“I think I heard you remark that you would give ten thousand to know Merriwell’s secret,” said Manton. “I’ll tell you what it is, and it won’t cost you a dollar. Pick out easy marks as opponents. In that manner you’ll always be a winner.”
“I don’t fancy you think we have many easy marks belonging to this club or entered for the tournament?”
“No, not many.”
“Will you name some of the events in which men are entered who cannot be defeated by Merriwell?”
“Ye-e-es; the standing long jump, the high jump, and the pole vault. The champions of the country are entered for these events, and Merriwell would be outclassed in any one of them.”
“Perhaps he may be induced to take part in them.”
“I doubt it. When he finds out the men who are entered, he’ll keep out. Why, Jack Necker, the Hartford man, is going out for the world’s championship, and he can jump some. My friend Frost is entered for the pole vault. He came within an ace of defeating Burleigh, the world’s champion, last year, and he can vault eight inches higher this year than he could then. He’d make Merriwell look like a high-school kid at it.”

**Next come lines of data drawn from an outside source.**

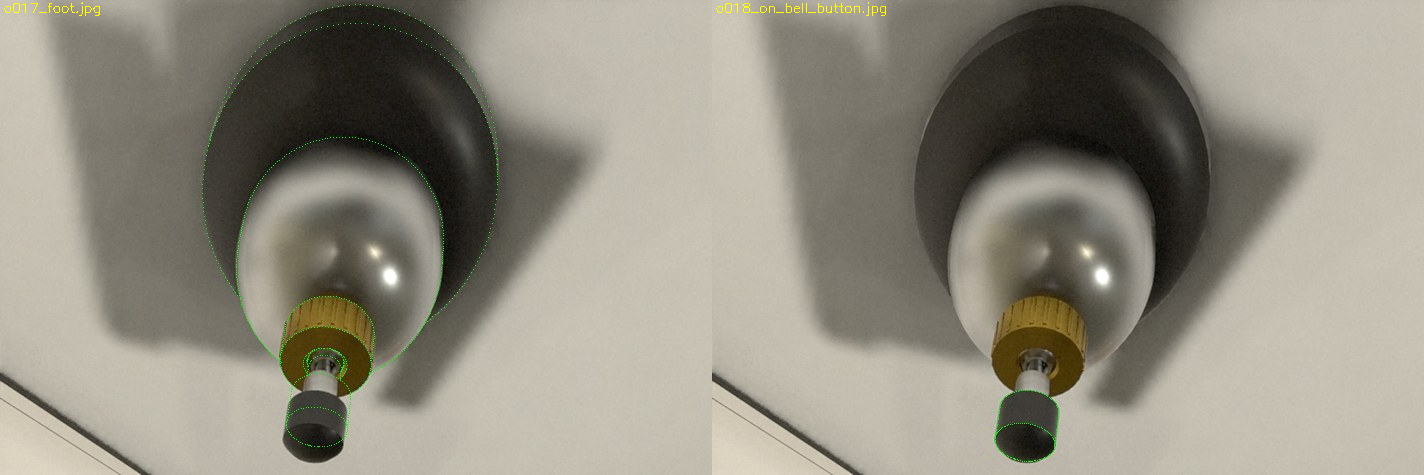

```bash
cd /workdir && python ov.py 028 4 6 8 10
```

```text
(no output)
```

“Perhaps we’ll have a chance to find out very soon what Merriwell intends to do,” said Phipps, rising and looking down the winding drive. “Here comes a carriage, containing Bert Fuller and two strangers. I fancy one of the strangers is Frank Merriwell.”
The Eagle Heights A.A. was peculiar in many ways. It was a “country club” for amateur athletes, most picturesquely located on the Hudson, some miles above Peekskill. One of the qualifications for membership was that each and every member must belong to some other amateur club and must be the champion of his own club in some particular line. For instance, Bert Fuller, president of the Eagle Heights A.A., was the champion gymnast of the Madison Square A.A.; Wallace Grafter was the best shot putter of the Catskill Club; Horace Manton was the star boxer of the Albany University Club; George Branch was the leading long-distance bicyclist of the Century Club, of Boston; Philip Phipps was the champion billiard player of the Poughkeepsie Pastime Club, and Denton Frost, of the Harlem Heights A.A., was a candidate for the championship of the world at pole vaulting.
It will be readily understood that the Eagle Heights A.A. was an organization made up and maintained by rich young men, or the sons of wealthy men—gentlemen they were supposed to be, one and all. But wealth is not always the brand of birth or breeding, and, like other clubs, the Eagle Heights contained members who lacked the natural instincts of the gentleman, although they had a certain veneering, or outward polish.